A trailblazing lesbian financial advisor has found her firm’s eventual successor as part of her plan to launch a new network for LGBTQ wealth management professionals.
Laura LaTourette of Dahlonega, Georgia, Family Wealth Management Group, has selected Advisor Ramona Maior to take over the practice, which uses LPL Financial as its brokerage and The Wealth Consulting Group as its hybrid RIA and supervisory jurisdiction office. LaTourette and Maior, who is bisexual, announced the firm’s succession and the opening of the firm’s Rainbow Network for LGBTQ advisors and allies on the first day of Pride Month.
Maior and LaTourette met last year when Maior, then working in a specialist research and investment management team within the wealth management arm of MUFG Union Bank, asked for a mentorship after noticed LaTourette’s career. influence in the profession.
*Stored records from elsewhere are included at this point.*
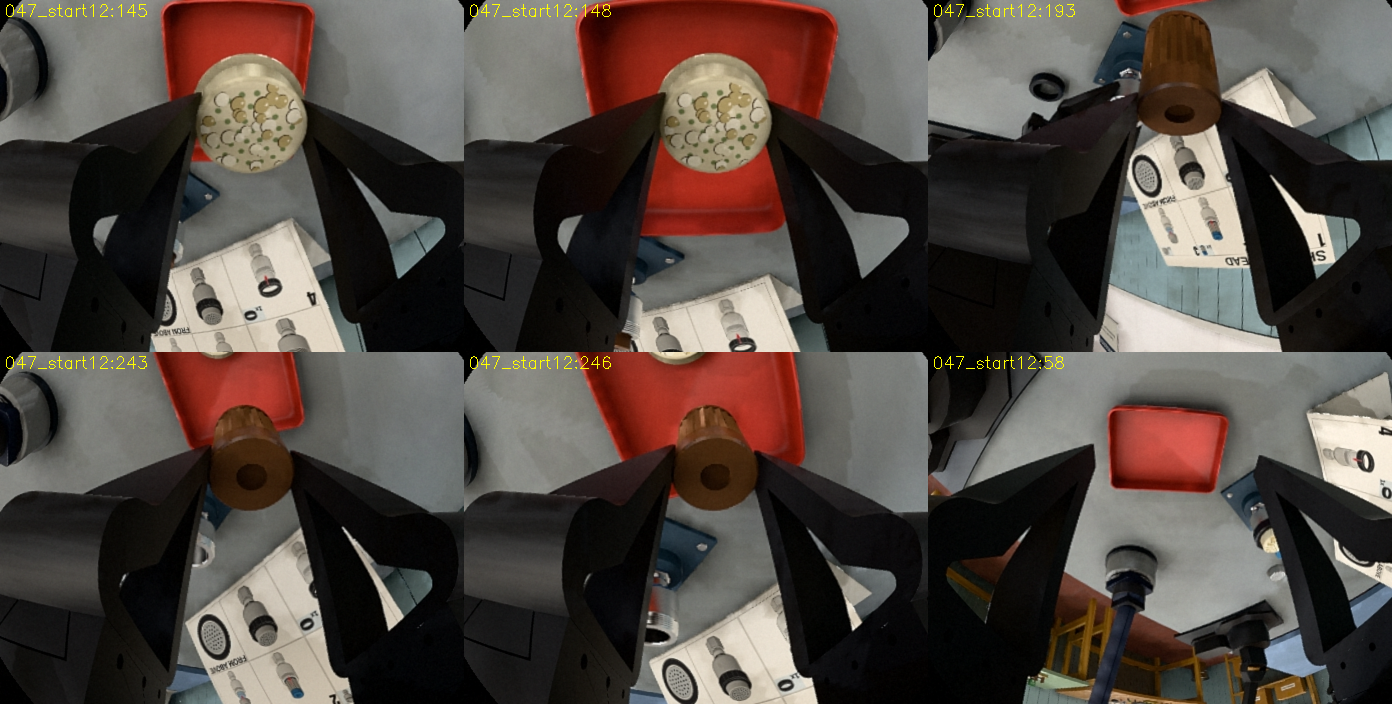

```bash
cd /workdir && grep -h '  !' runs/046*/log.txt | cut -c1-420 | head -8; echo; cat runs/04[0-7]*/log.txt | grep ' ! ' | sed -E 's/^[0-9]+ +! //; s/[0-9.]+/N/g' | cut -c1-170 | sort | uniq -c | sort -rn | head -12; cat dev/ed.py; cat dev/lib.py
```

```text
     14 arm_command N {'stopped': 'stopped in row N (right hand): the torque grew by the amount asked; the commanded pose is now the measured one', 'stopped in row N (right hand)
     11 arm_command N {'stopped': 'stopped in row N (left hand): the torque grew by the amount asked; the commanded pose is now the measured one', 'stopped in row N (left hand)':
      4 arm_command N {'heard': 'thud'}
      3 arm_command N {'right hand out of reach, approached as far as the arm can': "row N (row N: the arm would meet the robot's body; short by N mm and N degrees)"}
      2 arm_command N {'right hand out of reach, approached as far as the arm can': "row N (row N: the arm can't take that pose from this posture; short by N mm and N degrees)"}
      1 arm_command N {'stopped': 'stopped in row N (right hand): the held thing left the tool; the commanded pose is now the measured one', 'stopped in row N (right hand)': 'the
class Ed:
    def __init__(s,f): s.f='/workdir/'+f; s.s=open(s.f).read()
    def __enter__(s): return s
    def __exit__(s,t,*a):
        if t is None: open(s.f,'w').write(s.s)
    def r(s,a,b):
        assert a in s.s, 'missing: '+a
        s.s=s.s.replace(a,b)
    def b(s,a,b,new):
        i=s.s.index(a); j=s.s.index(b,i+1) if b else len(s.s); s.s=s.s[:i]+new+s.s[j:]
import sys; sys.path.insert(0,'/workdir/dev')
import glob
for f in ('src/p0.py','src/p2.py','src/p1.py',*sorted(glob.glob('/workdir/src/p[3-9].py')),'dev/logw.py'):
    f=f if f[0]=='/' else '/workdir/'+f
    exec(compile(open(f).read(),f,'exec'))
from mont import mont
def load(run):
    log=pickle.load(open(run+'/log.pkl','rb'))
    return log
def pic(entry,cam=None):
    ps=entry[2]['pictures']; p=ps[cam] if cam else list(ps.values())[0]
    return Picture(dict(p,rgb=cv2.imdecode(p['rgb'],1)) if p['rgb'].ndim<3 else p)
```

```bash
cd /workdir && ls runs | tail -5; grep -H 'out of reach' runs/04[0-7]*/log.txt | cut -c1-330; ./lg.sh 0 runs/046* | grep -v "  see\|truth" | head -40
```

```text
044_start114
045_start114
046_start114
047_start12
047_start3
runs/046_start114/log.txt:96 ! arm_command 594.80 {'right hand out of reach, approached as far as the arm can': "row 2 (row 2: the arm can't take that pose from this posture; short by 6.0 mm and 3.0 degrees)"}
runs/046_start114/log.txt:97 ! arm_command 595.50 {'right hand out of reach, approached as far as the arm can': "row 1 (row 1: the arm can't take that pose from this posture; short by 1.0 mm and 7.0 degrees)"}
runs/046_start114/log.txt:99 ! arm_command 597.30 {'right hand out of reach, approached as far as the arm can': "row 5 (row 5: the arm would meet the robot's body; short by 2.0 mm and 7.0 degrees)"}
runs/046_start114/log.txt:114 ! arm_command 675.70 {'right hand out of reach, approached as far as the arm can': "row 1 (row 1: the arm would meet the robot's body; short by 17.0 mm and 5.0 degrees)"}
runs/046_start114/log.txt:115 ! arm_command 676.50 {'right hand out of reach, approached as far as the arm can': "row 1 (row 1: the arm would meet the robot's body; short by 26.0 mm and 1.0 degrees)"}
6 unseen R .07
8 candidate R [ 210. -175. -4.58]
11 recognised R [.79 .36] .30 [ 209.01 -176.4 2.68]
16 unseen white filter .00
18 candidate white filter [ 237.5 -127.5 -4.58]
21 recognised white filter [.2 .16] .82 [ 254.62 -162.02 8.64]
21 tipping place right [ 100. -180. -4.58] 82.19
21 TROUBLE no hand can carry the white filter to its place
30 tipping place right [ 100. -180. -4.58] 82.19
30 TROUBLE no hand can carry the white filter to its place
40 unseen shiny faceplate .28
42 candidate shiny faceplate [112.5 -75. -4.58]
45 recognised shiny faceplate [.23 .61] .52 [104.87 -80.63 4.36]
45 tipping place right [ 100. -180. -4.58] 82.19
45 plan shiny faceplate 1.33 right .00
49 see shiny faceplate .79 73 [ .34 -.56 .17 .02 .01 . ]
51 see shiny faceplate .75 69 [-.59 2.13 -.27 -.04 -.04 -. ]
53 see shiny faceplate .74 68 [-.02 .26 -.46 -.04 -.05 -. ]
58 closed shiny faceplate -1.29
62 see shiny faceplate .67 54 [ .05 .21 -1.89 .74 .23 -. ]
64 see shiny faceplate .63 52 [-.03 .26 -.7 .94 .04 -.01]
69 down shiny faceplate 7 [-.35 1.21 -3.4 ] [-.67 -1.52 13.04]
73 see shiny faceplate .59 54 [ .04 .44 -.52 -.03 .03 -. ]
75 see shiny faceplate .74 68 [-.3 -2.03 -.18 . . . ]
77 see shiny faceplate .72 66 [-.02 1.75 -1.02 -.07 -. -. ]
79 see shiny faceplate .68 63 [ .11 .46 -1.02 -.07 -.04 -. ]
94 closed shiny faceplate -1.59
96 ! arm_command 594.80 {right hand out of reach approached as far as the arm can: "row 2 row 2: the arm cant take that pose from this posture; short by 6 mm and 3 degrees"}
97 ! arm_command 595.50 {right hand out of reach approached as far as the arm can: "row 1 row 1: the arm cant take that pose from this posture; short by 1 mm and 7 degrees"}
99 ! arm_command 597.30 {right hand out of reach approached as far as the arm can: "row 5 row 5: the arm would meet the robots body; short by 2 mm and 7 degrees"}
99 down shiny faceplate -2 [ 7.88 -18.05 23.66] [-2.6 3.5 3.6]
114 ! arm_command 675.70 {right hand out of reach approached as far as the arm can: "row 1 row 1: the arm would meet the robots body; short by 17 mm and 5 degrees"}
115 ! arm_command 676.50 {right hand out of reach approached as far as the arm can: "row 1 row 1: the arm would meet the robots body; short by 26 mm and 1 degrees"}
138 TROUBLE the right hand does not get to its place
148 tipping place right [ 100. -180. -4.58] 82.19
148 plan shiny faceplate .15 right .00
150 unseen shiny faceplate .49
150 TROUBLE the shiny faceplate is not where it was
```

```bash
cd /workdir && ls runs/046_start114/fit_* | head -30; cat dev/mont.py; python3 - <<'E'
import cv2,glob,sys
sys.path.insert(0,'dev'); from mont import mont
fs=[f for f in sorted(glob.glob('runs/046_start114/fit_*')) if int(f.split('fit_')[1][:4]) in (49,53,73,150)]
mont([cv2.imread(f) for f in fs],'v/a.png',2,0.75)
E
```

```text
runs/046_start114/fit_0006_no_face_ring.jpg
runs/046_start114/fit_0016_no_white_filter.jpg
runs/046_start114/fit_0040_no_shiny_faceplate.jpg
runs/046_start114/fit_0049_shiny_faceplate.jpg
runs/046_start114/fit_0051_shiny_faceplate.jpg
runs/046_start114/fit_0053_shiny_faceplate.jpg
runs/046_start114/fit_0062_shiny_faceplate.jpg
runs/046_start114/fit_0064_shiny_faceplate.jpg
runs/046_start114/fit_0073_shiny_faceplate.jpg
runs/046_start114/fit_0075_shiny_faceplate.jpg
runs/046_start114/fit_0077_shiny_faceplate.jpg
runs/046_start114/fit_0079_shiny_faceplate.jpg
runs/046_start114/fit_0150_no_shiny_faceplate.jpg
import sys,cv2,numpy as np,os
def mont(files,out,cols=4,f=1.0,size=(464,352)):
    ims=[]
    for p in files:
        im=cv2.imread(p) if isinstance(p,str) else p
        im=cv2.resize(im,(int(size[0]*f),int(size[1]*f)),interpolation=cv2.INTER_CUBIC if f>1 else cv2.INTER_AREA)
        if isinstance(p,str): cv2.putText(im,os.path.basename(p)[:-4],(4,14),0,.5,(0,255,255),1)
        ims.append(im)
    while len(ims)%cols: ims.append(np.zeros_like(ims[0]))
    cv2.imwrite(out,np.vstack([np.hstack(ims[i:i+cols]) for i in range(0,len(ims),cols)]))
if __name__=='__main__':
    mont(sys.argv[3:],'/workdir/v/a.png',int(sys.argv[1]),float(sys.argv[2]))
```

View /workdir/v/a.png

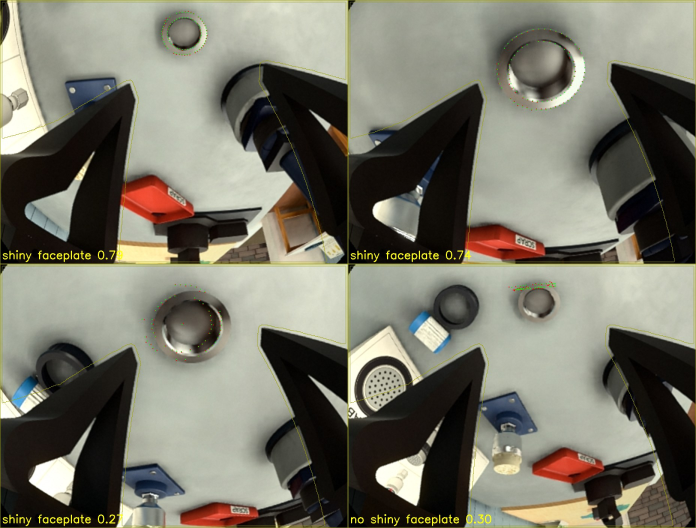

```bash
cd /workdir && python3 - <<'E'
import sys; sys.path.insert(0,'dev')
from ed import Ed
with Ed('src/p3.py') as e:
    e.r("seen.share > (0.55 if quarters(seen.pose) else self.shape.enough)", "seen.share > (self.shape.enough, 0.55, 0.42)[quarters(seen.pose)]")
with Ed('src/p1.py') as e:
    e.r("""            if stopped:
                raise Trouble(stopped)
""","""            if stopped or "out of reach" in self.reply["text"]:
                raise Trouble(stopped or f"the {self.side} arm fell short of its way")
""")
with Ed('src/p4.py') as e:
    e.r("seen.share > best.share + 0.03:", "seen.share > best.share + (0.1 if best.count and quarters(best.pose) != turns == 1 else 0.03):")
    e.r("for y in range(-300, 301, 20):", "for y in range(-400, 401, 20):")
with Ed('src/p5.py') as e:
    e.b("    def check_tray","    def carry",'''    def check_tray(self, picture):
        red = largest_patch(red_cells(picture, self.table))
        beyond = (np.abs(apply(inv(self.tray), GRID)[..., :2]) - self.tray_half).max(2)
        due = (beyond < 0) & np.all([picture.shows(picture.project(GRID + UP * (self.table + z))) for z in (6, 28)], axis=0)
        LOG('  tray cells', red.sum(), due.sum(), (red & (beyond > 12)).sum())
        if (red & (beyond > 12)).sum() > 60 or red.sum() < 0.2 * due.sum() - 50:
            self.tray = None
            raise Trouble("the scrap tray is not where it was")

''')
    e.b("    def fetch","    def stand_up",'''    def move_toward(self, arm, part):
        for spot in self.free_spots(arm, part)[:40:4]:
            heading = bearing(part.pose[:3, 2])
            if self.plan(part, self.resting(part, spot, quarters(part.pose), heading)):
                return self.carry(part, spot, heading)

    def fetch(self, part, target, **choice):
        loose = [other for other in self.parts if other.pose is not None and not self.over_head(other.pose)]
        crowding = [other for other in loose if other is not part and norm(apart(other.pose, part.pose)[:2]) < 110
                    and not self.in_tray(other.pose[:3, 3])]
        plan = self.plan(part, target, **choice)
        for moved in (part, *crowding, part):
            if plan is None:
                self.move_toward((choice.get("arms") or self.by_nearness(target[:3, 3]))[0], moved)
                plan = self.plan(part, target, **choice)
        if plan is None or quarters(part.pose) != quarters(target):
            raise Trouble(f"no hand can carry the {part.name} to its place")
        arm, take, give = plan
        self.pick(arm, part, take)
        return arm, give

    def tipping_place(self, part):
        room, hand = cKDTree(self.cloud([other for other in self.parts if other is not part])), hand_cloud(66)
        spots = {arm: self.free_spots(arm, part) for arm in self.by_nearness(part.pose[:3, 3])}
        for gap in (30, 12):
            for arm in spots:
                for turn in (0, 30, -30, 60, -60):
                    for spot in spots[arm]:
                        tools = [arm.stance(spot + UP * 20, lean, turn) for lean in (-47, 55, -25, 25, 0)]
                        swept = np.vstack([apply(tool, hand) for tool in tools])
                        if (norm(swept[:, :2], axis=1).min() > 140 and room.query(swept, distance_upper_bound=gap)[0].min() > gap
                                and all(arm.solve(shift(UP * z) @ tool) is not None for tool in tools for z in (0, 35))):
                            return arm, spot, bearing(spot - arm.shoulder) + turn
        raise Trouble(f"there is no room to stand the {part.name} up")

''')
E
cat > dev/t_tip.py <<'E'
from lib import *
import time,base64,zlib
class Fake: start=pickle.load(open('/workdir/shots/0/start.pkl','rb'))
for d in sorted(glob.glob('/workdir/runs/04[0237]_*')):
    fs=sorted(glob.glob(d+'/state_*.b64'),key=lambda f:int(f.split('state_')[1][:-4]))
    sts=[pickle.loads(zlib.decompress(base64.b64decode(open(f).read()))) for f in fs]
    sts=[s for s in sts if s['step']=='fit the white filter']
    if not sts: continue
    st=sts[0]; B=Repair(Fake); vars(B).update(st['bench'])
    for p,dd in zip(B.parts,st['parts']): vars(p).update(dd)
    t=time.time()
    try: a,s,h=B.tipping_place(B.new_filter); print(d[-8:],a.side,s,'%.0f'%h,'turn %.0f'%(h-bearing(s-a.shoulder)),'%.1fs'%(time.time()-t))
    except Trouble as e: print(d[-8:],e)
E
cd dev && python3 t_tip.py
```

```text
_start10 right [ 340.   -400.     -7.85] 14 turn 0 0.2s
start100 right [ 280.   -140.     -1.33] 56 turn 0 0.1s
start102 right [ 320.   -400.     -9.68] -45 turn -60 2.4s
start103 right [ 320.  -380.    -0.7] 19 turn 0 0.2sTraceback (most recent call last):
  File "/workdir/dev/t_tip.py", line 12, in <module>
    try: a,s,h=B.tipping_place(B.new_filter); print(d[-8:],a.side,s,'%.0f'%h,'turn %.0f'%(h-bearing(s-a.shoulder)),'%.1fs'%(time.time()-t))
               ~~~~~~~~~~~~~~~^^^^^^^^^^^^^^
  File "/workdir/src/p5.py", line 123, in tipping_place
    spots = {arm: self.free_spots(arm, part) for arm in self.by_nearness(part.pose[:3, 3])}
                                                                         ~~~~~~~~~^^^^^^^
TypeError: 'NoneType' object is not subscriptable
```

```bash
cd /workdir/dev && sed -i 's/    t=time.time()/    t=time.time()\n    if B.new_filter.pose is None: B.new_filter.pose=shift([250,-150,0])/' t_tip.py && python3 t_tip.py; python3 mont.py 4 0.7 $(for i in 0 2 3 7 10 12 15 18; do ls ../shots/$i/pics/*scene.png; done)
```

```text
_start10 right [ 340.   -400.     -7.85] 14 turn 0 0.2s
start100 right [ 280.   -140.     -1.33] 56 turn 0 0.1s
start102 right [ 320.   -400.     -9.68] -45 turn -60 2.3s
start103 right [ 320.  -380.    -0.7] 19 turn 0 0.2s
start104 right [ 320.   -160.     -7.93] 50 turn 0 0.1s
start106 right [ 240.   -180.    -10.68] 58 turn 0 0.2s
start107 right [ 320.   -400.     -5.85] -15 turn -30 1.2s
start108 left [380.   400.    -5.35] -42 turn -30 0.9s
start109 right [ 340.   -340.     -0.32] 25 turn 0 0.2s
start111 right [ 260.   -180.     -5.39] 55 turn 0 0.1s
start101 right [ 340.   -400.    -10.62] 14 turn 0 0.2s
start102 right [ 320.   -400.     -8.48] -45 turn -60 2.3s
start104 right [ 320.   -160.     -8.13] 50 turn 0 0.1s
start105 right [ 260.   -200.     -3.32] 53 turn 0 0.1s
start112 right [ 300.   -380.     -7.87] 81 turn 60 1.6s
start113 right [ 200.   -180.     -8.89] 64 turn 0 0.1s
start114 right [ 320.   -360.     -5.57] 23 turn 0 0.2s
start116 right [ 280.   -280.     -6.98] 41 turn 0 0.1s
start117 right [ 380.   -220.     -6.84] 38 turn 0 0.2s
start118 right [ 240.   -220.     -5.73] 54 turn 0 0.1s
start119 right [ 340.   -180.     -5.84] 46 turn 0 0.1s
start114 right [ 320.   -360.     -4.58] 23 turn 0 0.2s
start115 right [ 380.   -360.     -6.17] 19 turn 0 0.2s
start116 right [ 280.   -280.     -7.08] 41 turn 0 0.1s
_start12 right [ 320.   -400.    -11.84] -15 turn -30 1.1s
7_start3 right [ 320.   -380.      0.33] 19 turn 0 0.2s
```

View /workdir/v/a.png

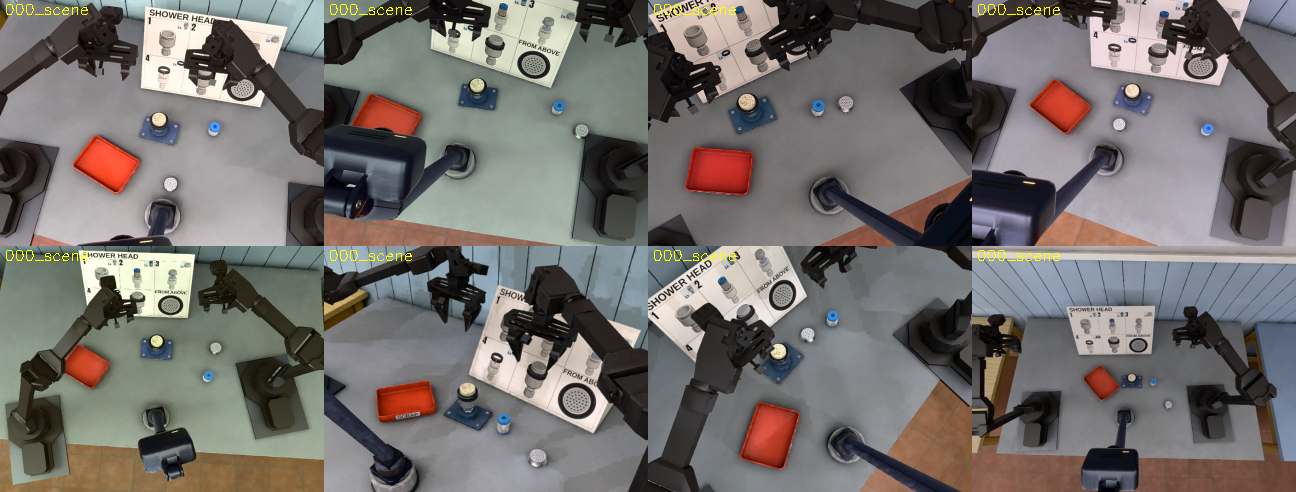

Maior is a Navy veteran, as is LaTourette’s son; both women also lived in foster homes as teenagers and say they faced challenges in the profession as members of the LGBTQ community. Maior’s family emigrated to Chicago from Romania as a child, though she says she suffered childhood abuse and prejudice growing up in a Pentecostal immigrant enclave.
Switching to the practice of LaTourette allows Maior “to help people who need to be represented, to be intentional where I focus my energy and resources, and to provide financial knowledge and advice to others” , she said in an email.
“Being an adopted child and a bisexual woman were identities that I felt I had to hide most of my life. My religious family couldn’t accept my sexual orientation, but serving in the Navy during “don’t ask, don’t tell” created a dynamic in my work environment that followed me through my future jobs. I felt both of those aspects made me look tainted and less than, so I felt like I had to continue to be successful in order to be able to legitimately stand in the same room with my peers,” she said. “When Laura and I hooked up, I felt like I could show up with her. Not only would she accept me, but she would uplift me and encourage me to be creative and develop my ideas.
Union Bank representatives declined to comment on Maior’s official departure from the company on March 1. The 10-year-old advisor and CFP had previously held positions at Vanguard and USAA.
LaTourette praises Maior for being “so resilient, and she’s gotten back up time and time again,” which LaTourette says is “what’s needed in this industry.” At 62, LaTourette intends to retire within the next 70 years. In 2019, she and Councilor Marci Bair started panel discussions at the LPL Focus conference which evolved into the company’s Pride Network. Now, LaTourette aims to expand the idea with the Rainbow Network.
“I want to build people in the industry and help them get to where I am,” LaTourette said. “I want this to be an industry-wide thing so that we’re not just working in our small groups, but all of us taking care of what’s going on in our communities.”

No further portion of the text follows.